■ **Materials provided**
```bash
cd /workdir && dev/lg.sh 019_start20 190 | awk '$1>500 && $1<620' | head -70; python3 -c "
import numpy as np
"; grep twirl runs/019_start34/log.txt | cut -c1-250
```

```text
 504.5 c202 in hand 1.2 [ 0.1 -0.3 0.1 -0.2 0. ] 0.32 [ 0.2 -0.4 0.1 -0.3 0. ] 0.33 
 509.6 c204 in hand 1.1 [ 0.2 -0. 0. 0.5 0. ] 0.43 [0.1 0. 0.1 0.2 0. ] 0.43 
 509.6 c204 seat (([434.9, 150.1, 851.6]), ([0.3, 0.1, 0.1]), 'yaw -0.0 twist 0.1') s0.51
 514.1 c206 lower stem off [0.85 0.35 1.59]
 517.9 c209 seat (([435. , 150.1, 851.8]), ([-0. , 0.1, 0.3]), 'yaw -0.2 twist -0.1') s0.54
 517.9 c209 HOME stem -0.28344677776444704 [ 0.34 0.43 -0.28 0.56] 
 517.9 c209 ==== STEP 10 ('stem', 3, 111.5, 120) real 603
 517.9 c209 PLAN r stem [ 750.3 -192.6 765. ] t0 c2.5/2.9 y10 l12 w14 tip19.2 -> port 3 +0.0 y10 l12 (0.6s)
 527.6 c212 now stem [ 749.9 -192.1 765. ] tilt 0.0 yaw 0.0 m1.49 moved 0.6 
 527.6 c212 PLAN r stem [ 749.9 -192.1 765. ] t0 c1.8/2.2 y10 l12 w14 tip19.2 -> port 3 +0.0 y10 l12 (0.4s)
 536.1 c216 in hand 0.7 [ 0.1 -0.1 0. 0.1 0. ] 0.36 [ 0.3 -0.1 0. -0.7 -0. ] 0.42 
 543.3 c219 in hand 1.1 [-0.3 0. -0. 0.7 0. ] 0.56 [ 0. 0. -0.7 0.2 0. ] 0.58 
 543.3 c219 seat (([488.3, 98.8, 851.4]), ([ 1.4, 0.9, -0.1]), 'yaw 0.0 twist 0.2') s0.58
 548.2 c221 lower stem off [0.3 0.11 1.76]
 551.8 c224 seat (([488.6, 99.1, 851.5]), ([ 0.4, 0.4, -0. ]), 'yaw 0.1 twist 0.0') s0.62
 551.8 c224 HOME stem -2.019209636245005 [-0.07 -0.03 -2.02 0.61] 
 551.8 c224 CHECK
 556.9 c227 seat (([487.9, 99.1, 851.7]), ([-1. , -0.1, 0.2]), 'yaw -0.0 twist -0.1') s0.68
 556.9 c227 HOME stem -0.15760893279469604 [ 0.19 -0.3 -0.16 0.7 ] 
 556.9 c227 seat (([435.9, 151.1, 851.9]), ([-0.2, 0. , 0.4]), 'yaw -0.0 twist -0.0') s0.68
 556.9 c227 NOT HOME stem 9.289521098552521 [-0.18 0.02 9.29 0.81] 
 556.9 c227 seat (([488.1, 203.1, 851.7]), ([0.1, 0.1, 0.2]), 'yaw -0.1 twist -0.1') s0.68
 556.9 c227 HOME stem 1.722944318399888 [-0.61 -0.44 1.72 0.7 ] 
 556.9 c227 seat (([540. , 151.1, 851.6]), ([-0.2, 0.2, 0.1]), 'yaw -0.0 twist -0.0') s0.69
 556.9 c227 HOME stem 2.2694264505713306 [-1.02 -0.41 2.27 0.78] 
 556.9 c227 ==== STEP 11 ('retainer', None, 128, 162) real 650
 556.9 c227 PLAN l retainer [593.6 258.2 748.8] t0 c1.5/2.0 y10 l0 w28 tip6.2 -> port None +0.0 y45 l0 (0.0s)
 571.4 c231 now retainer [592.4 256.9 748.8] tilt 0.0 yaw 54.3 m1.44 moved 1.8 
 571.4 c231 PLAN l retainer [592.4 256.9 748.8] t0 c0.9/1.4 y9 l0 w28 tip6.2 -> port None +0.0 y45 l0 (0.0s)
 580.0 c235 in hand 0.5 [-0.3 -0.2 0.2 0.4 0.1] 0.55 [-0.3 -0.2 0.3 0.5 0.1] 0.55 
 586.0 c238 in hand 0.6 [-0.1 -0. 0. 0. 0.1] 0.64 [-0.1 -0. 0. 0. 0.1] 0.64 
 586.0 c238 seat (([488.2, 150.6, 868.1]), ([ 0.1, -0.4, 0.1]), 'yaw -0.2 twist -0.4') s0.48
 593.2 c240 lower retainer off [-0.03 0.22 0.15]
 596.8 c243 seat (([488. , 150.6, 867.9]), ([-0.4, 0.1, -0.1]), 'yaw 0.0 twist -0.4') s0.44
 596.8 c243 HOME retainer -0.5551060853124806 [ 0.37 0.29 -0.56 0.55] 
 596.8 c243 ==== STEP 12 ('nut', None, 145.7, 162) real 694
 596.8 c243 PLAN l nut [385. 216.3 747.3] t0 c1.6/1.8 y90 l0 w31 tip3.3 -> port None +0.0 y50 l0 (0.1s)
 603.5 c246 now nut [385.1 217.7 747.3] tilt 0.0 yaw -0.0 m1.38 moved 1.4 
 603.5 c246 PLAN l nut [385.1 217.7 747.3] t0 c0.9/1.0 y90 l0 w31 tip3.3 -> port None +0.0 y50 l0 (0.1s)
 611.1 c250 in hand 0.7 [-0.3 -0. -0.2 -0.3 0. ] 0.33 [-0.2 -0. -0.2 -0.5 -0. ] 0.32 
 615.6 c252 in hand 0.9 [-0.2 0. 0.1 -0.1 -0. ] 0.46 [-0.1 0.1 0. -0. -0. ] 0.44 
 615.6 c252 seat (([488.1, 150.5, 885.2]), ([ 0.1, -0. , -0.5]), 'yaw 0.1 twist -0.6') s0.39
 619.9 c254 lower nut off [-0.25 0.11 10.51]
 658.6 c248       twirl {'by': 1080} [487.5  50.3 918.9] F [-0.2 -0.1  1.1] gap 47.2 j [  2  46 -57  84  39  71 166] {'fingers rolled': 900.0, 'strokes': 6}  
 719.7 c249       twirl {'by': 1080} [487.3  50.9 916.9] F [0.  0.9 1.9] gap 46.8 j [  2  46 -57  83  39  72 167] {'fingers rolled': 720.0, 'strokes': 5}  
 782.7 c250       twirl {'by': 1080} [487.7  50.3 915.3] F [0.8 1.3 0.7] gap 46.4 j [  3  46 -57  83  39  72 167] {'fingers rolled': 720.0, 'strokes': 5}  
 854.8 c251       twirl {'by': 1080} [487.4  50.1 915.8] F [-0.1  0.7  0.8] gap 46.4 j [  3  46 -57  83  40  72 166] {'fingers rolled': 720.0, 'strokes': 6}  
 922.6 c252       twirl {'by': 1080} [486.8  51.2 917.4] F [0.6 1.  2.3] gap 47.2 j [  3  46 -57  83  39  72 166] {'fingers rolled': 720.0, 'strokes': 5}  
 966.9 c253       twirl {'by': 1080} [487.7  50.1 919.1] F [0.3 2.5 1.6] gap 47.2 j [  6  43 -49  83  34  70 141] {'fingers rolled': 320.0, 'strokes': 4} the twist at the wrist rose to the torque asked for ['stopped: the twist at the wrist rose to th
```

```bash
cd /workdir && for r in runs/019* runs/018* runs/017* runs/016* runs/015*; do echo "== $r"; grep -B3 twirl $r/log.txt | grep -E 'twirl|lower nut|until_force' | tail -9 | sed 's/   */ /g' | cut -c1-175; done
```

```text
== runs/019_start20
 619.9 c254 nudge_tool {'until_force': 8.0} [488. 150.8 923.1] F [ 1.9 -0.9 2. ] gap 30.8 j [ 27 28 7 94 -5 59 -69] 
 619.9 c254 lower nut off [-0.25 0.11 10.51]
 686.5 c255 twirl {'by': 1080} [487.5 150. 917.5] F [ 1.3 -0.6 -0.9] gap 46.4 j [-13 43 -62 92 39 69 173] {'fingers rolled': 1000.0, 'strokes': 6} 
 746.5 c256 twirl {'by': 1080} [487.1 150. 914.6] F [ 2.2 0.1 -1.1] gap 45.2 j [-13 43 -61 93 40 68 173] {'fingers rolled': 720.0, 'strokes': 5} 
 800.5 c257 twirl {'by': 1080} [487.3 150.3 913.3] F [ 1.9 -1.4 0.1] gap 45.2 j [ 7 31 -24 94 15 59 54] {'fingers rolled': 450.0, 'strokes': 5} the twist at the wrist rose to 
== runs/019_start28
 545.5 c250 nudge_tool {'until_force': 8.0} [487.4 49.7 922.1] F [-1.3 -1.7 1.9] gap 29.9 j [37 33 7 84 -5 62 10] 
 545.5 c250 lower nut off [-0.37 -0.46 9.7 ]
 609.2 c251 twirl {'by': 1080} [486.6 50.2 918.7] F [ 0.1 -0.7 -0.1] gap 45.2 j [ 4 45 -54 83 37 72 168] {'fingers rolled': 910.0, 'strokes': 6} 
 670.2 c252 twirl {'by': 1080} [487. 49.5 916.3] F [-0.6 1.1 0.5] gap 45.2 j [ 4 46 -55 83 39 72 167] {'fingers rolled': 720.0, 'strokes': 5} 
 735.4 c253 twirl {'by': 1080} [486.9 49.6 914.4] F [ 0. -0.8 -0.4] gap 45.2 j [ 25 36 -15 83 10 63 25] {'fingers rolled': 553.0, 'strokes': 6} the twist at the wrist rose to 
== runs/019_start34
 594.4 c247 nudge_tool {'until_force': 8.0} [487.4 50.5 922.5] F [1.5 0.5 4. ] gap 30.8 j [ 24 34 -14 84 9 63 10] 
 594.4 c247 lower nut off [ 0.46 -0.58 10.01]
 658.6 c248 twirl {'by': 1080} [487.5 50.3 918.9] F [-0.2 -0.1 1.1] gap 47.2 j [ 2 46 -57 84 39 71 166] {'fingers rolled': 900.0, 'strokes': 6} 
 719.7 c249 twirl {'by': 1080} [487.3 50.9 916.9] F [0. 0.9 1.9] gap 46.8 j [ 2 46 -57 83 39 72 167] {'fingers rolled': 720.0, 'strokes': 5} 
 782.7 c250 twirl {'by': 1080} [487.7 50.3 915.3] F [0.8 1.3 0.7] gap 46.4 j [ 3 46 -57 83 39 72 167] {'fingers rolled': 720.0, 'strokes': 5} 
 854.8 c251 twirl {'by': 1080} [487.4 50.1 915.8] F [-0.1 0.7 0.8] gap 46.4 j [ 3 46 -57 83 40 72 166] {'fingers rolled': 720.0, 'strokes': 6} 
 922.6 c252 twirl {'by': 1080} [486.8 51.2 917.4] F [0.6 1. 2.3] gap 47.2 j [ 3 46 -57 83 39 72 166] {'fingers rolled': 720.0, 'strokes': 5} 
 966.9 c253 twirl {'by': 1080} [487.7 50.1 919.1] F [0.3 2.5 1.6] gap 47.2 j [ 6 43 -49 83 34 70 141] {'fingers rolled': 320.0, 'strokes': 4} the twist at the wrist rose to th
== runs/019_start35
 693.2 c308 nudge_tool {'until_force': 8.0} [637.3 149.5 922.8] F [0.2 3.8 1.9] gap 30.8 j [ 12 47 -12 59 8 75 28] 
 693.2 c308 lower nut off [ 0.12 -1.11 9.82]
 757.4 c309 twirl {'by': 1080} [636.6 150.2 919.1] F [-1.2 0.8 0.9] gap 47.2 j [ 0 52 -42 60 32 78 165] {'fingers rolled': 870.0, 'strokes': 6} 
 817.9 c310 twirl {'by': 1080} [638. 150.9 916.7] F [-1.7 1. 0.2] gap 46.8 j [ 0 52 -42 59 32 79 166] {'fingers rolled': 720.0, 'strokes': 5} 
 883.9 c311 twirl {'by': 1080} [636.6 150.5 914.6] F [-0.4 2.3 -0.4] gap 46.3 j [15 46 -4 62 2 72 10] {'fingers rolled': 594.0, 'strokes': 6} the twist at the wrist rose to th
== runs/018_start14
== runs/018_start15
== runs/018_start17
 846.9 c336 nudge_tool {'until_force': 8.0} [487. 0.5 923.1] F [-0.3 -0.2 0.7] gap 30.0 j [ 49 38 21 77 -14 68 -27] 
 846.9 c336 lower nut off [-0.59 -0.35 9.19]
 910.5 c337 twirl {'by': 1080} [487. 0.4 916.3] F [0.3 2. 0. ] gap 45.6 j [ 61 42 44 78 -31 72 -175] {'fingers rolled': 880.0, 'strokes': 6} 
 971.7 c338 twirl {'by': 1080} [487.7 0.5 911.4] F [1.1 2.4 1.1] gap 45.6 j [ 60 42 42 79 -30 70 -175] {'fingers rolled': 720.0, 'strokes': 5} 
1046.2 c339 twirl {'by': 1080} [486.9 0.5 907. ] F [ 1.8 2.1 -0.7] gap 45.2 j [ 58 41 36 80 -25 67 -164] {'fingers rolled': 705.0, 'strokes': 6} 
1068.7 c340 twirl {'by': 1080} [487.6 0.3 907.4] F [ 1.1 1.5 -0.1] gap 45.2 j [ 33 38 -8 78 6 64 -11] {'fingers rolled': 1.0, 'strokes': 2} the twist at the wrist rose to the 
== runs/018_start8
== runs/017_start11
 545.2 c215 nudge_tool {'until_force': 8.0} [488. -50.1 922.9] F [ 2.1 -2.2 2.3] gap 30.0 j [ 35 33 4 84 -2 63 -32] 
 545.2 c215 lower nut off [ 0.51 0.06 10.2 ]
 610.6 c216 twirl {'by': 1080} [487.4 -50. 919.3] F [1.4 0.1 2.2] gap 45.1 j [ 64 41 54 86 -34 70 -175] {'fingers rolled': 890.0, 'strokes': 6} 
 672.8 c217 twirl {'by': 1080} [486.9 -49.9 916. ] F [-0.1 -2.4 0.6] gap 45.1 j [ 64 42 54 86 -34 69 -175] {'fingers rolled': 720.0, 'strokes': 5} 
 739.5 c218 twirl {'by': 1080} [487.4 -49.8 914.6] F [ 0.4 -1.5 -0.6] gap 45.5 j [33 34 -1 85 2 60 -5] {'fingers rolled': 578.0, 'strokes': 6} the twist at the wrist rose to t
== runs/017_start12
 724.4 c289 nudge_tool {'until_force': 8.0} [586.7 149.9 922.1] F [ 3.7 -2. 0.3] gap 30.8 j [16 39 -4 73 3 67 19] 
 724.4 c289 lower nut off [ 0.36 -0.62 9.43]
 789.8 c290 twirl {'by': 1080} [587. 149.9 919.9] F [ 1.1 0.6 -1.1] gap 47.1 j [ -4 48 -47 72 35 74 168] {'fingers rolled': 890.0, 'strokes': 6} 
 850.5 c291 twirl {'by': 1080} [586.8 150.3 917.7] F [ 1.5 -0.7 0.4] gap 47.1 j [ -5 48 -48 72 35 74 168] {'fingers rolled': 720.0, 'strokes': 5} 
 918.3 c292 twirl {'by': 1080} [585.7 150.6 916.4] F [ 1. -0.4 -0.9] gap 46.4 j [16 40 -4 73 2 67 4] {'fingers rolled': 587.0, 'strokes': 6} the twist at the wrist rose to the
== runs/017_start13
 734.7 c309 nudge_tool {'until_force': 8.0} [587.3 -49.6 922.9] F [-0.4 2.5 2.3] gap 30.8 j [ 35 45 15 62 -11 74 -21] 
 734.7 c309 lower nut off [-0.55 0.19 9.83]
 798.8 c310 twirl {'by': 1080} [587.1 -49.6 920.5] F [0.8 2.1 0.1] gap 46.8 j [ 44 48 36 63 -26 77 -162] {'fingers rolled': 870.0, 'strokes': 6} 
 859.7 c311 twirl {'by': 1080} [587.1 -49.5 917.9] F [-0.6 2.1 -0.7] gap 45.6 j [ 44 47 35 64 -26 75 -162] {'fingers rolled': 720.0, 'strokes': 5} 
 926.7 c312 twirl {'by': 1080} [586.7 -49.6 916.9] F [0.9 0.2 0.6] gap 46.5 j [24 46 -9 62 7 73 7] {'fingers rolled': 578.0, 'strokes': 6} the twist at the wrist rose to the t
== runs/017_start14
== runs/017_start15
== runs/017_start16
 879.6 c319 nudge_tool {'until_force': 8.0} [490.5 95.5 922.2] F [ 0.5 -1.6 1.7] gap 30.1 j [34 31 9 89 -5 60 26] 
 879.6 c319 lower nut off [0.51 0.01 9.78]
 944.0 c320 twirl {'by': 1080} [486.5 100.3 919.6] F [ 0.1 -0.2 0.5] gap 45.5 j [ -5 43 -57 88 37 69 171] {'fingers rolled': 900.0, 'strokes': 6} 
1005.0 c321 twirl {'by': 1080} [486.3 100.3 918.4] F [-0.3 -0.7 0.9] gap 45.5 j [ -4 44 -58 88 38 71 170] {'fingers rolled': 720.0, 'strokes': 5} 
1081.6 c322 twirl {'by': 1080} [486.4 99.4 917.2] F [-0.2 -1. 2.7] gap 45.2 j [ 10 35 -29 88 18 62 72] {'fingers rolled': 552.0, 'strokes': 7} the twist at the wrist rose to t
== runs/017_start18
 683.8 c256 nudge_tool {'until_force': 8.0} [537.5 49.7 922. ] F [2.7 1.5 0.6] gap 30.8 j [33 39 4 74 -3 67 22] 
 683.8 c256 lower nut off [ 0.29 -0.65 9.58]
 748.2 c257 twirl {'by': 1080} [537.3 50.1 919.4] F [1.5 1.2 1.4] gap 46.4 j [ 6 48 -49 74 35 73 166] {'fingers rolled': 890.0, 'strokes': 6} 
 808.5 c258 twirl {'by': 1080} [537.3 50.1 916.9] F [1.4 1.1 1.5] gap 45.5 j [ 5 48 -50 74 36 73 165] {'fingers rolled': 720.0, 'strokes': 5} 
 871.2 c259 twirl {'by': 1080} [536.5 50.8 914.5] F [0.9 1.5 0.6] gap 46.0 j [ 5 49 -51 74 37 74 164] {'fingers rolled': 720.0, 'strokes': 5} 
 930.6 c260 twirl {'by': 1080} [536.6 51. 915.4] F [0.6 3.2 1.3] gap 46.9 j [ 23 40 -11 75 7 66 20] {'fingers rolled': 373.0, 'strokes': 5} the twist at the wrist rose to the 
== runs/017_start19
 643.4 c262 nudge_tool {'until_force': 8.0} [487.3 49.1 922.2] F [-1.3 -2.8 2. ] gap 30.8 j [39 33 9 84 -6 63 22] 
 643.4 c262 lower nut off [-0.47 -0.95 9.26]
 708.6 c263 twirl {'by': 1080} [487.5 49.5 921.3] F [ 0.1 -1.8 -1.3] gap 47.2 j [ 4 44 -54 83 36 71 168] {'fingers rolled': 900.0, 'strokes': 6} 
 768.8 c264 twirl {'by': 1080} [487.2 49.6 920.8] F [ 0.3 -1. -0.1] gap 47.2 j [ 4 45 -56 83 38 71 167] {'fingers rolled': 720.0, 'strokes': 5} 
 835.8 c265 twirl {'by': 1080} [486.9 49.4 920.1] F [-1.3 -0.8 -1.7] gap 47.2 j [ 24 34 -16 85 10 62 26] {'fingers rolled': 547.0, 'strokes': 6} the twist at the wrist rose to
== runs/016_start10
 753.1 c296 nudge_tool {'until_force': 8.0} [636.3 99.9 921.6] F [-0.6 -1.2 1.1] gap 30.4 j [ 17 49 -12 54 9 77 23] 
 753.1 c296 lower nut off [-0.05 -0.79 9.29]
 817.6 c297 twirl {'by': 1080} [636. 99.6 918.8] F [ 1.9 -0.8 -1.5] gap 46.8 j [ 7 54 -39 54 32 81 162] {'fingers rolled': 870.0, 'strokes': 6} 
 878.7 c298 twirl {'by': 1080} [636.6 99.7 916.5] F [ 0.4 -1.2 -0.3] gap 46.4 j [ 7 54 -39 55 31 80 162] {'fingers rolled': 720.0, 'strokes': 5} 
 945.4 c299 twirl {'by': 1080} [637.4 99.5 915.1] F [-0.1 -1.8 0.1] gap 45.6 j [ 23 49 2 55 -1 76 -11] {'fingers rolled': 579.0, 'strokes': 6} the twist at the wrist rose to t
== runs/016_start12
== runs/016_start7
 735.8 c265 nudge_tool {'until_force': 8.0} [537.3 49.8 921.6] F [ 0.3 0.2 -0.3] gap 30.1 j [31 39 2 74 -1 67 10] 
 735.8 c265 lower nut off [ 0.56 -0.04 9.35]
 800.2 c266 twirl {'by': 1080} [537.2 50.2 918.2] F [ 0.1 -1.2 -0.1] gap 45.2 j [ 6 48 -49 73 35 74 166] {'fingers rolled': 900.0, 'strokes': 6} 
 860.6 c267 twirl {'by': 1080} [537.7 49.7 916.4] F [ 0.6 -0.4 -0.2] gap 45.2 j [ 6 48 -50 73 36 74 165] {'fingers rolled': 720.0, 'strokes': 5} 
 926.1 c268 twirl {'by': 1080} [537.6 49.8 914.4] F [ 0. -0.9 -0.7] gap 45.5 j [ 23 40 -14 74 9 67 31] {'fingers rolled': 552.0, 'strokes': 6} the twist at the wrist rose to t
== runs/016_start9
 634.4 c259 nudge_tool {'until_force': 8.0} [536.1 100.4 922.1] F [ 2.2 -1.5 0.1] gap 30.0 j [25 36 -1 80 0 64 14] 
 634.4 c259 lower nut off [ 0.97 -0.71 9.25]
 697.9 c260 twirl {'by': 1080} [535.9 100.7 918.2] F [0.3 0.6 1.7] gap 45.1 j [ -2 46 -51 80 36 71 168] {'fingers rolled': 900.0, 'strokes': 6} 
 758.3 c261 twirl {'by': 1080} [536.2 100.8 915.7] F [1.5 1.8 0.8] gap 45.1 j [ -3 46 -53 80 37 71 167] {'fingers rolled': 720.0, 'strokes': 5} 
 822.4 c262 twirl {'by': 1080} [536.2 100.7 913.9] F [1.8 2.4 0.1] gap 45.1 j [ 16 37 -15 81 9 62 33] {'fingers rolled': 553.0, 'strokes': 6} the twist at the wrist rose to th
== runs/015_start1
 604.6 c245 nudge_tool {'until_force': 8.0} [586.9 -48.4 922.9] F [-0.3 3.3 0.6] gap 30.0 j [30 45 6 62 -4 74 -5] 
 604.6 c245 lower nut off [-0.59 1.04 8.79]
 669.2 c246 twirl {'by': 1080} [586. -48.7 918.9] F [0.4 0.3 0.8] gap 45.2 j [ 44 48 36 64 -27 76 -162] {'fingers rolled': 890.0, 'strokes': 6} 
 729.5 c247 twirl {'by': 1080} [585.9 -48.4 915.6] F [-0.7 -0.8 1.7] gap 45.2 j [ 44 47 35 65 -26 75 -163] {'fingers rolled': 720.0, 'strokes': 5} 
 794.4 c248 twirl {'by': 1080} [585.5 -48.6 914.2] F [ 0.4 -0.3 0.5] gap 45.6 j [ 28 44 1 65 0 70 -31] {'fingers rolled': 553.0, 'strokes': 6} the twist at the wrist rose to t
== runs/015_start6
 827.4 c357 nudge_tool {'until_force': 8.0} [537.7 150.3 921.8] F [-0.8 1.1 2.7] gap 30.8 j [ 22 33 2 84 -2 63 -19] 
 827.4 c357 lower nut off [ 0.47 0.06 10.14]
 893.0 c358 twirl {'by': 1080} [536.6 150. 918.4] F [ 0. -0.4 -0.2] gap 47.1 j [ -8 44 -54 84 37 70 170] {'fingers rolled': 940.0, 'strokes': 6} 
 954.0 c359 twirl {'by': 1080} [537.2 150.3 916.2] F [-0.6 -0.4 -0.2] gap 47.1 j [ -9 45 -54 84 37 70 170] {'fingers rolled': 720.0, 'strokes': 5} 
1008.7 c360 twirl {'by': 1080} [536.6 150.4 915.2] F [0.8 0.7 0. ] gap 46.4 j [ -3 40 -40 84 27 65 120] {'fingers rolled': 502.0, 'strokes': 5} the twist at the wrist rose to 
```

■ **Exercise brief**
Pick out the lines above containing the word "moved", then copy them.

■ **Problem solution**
 527.6 c212 now stem [ 749.9 -192.1 765. ] tilt 0.0 yaw 0.0 m1.49 moved 0.6 
 571.4 c231 now retainer [592.4 256.9 748.8] tilt 0.0 yaw 54.3 m1.44 moved 1.8 
 603.5 c246 now nut [385.1 217.7 747.3] tilt 0.0 yaw -0.0 m1.38 moved 1.4 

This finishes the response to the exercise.